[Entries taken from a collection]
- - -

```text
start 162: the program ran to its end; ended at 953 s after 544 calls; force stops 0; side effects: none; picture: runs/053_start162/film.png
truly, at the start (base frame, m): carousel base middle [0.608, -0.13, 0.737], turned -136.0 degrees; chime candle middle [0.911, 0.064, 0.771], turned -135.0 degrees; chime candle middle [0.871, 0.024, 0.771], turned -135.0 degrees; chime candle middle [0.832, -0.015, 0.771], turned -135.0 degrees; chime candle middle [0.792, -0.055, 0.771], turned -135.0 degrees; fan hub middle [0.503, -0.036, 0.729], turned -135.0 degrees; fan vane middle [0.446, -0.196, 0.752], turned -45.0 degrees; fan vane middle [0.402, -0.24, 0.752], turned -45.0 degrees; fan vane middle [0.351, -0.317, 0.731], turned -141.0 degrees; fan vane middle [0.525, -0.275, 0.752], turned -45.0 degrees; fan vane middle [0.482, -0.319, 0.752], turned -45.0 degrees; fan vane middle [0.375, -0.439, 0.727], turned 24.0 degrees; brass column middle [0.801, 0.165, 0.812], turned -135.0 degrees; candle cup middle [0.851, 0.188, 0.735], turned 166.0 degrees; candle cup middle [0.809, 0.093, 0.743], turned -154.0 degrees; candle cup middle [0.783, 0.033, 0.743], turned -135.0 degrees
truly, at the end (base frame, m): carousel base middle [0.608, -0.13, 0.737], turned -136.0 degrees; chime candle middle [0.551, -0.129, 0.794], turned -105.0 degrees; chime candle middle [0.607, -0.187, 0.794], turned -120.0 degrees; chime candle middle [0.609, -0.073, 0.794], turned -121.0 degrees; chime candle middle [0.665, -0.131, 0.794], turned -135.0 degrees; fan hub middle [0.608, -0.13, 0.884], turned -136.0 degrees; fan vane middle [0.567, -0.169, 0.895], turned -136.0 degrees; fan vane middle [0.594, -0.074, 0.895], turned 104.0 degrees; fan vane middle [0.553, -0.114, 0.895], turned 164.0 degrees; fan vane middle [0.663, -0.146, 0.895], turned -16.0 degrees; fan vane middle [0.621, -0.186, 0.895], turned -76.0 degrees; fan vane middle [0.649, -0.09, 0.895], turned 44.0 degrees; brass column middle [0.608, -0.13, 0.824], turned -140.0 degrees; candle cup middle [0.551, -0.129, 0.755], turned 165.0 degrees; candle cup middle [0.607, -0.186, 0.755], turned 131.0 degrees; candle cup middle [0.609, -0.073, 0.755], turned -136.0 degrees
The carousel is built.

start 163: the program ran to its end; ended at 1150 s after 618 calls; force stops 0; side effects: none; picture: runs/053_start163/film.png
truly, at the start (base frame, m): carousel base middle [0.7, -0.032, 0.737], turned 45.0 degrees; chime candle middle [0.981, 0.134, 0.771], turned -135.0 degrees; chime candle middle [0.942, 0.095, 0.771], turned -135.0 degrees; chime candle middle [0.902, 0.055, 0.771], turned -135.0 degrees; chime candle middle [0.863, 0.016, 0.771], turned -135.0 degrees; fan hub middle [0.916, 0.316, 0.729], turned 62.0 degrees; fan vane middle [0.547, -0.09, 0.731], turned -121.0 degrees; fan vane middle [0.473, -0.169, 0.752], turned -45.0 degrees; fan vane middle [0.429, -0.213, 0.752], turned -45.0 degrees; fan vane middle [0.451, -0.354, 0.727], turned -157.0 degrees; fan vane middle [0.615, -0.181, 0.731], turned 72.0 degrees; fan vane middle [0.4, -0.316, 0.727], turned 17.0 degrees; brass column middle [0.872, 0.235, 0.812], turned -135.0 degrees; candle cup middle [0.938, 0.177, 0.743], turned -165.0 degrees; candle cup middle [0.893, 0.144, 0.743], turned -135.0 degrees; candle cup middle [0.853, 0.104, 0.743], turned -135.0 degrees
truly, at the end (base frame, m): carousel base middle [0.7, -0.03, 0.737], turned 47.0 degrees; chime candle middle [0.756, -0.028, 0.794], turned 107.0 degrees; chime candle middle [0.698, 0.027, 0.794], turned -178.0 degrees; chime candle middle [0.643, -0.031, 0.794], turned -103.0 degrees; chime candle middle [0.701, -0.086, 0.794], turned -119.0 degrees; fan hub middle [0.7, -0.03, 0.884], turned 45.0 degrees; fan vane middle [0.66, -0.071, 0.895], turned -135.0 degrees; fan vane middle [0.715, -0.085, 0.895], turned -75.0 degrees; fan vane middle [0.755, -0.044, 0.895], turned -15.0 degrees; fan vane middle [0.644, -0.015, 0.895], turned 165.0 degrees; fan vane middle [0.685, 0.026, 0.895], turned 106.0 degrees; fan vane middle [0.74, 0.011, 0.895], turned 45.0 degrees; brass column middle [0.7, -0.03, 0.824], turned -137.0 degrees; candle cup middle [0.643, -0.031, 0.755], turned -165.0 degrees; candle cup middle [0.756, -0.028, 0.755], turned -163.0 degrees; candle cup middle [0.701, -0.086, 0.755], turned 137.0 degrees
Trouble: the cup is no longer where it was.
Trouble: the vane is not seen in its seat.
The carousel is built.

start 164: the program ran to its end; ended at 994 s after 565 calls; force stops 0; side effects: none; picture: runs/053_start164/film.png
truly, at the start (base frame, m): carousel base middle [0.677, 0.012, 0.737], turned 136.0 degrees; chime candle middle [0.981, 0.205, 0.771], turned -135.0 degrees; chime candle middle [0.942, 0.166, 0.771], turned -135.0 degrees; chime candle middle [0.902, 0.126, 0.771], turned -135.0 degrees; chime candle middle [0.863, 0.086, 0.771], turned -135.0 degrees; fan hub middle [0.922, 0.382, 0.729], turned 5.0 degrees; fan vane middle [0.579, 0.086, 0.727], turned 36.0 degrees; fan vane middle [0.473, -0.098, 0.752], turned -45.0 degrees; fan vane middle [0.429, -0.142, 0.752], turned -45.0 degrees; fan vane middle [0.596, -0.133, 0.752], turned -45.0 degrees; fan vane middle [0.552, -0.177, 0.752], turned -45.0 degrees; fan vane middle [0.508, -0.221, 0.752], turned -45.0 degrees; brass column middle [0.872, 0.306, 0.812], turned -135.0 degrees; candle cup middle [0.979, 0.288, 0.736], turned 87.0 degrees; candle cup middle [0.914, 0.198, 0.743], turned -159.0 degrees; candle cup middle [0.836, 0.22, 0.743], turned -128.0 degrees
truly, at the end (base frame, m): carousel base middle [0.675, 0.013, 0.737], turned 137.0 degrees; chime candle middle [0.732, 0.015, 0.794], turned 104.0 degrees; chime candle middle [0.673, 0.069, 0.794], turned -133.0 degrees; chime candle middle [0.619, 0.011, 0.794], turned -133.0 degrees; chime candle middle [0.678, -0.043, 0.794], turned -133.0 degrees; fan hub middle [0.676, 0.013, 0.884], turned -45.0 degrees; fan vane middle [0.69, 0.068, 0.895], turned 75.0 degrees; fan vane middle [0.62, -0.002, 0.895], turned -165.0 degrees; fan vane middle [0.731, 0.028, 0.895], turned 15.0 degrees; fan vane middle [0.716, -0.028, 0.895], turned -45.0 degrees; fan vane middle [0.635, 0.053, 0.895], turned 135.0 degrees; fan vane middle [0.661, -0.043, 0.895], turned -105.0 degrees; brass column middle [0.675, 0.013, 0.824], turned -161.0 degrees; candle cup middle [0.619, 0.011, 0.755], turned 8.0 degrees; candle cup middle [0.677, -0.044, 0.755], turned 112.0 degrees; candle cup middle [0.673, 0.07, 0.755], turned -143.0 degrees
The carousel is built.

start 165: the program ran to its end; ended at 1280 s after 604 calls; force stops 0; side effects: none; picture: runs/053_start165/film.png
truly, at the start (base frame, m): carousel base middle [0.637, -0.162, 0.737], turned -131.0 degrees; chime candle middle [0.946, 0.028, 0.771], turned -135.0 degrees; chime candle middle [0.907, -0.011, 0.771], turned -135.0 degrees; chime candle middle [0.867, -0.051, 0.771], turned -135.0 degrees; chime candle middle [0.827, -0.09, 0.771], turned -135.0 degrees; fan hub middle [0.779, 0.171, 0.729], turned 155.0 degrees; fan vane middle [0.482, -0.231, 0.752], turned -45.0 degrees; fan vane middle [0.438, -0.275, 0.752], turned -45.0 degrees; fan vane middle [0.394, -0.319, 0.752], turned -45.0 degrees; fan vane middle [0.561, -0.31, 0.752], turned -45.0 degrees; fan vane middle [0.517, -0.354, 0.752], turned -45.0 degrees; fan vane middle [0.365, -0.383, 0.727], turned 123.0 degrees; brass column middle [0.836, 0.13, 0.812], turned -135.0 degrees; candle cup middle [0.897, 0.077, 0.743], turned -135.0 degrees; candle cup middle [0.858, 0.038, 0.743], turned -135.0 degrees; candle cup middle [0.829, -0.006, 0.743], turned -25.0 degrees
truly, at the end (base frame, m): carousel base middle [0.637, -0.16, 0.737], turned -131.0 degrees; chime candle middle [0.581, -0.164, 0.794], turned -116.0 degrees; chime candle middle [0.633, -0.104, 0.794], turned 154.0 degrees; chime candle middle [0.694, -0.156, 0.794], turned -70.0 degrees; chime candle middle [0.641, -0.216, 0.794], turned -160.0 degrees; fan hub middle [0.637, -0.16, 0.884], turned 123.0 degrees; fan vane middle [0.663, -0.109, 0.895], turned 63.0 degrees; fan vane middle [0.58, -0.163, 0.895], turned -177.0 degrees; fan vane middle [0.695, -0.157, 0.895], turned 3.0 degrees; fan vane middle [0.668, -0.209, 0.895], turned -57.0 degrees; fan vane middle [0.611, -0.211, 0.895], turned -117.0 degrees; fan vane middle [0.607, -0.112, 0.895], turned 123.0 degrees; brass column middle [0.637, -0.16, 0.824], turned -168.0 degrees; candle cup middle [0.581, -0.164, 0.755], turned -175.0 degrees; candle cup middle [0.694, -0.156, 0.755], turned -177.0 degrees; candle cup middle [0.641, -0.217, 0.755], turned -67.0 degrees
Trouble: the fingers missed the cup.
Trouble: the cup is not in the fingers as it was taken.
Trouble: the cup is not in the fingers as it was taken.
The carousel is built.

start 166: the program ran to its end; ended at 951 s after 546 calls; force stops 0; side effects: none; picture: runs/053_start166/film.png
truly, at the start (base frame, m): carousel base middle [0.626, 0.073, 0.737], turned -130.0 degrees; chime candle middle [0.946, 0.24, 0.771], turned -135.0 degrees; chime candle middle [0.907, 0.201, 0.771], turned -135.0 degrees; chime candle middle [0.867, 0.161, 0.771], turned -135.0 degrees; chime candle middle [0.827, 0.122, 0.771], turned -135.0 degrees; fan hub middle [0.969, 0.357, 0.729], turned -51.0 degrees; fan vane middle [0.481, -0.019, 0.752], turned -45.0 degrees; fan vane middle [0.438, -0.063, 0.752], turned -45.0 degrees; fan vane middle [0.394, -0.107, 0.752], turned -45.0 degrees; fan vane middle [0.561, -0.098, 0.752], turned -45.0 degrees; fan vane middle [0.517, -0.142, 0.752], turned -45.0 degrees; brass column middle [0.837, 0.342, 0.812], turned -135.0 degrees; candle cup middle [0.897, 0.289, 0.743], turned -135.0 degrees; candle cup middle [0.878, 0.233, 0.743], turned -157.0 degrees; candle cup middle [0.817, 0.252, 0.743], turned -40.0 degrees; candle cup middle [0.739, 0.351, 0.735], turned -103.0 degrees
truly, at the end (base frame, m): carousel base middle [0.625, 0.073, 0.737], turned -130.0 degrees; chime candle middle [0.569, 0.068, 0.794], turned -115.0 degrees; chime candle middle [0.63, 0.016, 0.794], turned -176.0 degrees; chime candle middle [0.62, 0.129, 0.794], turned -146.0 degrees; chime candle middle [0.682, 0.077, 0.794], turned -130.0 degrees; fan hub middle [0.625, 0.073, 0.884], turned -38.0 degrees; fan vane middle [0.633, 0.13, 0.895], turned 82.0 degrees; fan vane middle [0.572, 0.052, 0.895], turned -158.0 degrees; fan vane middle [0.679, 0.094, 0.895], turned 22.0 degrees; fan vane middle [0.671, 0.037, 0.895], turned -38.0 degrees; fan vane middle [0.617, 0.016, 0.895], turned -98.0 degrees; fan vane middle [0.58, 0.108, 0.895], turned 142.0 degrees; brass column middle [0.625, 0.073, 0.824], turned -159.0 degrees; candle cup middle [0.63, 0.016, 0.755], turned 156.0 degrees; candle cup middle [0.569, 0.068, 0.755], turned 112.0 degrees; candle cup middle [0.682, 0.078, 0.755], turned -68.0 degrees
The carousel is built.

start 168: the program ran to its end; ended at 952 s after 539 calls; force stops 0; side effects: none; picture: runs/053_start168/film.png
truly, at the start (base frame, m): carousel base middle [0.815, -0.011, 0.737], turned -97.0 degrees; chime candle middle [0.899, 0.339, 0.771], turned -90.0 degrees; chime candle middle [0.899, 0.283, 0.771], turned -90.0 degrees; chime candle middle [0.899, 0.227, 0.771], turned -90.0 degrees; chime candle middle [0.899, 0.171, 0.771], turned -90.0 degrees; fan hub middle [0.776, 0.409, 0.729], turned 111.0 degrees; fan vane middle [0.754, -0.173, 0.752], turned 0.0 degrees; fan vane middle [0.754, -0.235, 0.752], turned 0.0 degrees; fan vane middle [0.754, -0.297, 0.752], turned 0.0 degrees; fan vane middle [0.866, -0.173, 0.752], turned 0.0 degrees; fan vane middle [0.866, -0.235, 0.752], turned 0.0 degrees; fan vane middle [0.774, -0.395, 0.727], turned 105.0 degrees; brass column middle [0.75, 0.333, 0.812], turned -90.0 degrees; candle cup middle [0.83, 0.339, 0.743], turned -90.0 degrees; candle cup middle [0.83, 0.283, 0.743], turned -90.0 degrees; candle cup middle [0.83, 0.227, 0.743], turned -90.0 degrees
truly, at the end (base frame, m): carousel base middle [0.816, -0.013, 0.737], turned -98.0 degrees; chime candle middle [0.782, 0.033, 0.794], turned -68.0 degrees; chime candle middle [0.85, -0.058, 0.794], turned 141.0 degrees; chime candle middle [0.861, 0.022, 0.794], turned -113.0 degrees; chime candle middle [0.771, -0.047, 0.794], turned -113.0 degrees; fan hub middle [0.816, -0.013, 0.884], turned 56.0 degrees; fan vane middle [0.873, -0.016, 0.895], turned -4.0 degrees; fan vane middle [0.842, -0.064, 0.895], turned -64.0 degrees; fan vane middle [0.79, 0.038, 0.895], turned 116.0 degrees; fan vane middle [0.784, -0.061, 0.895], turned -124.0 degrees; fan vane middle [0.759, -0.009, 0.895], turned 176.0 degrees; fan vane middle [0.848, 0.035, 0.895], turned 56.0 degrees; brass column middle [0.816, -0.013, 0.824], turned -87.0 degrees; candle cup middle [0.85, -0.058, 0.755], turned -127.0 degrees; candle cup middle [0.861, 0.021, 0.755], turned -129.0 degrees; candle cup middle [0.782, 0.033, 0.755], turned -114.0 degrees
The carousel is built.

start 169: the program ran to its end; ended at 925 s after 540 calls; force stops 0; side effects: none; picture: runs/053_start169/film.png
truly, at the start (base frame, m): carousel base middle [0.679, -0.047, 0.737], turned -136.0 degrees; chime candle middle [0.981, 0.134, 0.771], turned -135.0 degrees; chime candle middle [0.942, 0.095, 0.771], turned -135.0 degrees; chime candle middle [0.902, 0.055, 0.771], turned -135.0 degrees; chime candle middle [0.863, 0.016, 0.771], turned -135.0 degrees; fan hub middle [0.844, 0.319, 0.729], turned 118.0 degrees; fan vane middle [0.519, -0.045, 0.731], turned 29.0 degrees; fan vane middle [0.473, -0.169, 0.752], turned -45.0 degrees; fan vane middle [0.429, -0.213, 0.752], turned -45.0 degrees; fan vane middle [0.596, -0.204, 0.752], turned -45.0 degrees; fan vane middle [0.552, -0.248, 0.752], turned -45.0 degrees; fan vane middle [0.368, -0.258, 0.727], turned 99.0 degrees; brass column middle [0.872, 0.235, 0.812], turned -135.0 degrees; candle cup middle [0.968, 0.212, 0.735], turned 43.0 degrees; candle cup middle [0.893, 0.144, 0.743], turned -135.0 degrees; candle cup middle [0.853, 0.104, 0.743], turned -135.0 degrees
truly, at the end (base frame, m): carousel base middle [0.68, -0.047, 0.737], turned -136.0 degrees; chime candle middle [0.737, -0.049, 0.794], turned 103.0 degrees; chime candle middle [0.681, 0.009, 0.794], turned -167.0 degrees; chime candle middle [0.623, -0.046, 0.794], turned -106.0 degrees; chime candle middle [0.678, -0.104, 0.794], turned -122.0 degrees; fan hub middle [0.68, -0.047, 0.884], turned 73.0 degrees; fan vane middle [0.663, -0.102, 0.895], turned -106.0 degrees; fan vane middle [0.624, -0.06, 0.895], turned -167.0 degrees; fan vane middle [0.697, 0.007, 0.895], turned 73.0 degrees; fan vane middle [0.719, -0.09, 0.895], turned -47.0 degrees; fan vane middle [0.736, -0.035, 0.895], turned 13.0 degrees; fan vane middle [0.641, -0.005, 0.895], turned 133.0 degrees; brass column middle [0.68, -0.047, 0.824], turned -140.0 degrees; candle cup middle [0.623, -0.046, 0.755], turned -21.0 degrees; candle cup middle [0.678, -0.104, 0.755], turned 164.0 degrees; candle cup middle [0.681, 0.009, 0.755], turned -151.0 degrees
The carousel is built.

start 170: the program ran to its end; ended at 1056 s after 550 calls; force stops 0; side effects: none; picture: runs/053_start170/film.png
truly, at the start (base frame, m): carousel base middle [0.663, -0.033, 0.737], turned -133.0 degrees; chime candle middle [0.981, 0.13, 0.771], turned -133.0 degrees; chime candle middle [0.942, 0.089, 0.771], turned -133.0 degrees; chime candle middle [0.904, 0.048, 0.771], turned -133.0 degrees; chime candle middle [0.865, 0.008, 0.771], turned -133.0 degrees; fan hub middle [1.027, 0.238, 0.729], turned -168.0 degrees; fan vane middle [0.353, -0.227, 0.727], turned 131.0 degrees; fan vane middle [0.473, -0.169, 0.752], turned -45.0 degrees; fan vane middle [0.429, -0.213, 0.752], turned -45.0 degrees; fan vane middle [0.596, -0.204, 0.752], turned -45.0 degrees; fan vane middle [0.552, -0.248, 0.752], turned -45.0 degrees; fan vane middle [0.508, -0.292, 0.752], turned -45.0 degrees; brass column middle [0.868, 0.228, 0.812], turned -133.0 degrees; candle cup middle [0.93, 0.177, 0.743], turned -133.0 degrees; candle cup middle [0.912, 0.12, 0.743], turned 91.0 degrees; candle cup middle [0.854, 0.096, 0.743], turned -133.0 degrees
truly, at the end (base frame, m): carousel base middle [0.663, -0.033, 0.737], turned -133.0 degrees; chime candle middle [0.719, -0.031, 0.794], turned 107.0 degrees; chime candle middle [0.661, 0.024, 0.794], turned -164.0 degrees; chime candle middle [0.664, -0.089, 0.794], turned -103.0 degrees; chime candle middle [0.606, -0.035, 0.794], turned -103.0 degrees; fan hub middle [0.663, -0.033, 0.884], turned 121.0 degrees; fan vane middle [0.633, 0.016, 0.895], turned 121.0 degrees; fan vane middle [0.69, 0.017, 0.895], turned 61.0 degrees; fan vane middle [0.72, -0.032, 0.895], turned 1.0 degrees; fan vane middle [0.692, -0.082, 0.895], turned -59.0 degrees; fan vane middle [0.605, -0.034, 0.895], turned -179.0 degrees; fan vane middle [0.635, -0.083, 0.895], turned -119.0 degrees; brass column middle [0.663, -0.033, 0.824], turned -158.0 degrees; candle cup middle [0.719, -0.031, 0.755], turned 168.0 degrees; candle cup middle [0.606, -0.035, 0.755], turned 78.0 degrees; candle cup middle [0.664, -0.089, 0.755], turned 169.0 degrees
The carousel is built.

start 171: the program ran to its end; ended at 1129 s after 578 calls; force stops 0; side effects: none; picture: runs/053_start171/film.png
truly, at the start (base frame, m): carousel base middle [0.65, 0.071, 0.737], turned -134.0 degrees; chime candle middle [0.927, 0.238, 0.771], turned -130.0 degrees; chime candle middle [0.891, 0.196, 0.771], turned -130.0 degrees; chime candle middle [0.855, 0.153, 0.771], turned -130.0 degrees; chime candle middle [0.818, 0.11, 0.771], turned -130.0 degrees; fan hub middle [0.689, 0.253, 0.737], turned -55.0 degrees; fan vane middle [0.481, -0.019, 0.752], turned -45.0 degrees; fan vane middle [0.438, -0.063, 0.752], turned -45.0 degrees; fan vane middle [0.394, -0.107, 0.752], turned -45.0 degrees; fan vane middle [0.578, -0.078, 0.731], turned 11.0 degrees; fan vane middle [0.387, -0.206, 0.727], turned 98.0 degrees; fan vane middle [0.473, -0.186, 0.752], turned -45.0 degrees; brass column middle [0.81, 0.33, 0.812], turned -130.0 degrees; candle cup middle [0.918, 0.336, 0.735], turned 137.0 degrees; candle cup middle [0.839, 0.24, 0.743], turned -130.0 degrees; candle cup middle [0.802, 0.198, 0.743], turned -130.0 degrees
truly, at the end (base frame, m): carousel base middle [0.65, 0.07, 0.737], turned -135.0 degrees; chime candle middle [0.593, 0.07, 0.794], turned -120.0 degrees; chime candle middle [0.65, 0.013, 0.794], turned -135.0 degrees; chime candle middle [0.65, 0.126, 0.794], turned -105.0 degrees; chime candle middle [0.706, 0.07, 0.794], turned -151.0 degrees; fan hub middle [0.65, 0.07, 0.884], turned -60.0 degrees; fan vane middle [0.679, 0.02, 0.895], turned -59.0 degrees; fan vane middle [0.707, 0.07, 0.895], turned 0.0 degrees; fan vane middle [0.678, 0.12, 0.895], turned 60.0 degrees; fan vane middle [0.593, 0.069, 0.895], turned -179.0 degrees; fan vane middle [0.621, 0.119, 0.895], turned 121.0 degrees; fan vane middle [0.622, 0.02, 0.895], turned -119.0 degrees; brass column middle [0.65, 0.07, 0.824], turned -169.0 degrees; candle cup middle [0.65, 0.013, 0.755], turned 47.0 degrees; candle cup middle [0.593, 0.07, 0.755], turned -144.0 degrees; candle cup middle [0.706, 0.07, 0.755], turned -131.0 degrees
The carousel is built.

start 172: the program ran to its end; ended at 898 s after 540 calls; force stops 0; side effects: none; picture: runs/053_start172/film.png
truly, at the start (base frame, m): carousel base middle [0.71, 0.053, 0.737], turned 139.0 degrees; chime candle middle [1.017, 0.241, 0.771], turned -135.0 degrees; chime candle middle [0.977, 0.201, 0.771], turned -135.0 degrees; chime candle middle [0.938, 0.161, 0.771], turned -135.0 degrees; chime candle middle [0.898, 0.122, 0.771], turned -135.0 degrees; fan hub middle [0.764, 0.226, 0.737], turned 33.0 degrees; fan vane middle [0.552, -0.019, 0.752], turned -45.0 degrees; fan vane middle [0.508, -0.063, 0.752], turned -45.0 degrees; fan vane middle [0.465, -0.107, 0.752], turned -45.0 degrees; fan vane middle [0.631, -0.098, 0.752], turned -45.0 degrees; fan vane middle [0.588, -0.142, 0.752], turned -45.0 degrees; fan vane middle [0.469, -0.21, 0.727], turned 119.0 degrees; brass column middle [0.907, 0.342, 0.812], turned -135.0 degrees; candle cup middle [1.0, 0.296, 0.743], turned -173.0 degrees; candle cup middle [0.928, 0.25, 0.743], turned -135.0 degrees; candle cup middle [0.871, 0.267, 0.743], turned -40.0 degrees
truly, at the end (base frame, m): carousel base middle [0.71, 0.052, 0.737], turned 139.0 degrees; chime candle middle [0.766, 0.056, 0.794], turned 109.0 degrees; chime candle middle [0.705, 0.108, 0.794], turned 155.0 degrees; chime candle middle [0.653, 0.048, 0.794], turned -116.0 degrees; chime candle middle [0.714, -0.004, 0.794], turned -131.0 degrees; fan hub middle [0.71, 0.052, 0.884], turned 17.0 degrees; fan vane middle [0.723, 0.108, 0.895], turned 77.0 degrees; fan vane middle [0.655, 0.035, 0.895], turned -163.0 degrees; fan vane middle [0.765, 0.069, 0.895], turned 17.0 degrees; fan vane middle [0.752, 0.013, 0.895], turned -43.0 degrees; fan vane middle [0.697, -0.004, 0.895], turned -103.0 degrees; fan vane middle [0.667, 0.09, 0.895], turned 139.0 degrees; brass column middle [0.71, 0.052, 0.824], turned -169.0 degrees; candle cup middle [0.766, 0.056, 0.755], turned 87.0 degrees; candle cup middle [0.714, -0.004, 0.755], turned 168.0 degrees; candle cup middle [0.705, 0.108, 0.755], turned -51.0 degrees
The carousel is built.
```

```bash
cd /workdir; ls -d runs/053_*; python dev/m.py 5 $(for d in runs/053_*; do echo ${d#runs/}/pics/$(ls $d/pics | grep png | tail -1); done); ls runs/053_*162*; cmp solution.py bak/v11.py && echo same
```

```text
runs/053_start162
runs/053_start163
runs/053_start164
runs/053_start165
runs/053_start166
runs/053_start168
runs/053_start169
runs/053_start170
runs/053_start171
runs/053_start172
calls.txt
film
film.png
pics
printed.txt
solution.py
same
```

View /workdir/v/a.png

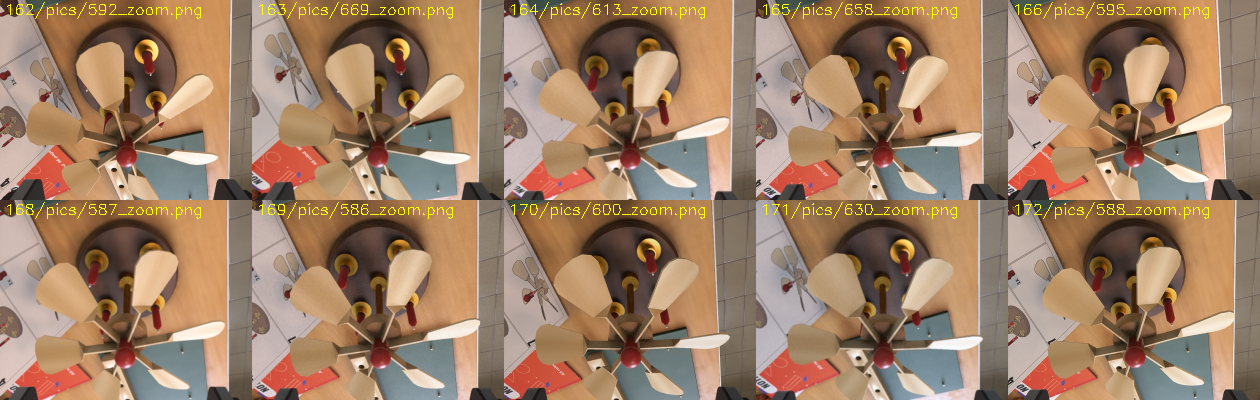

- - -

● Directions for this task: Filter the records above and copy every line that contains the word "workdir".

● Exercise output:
cd /workdir; ls -d runs/053_*; python dev/m.py 5 $(for d in runs/053_*; do echo ${d#runs/}/pics/$(ls $d/pics | grep png | tail -1); done); ls runs/053_*162*; cmp solution.py bak/v11.py && echo same
View /workdir/v/a.png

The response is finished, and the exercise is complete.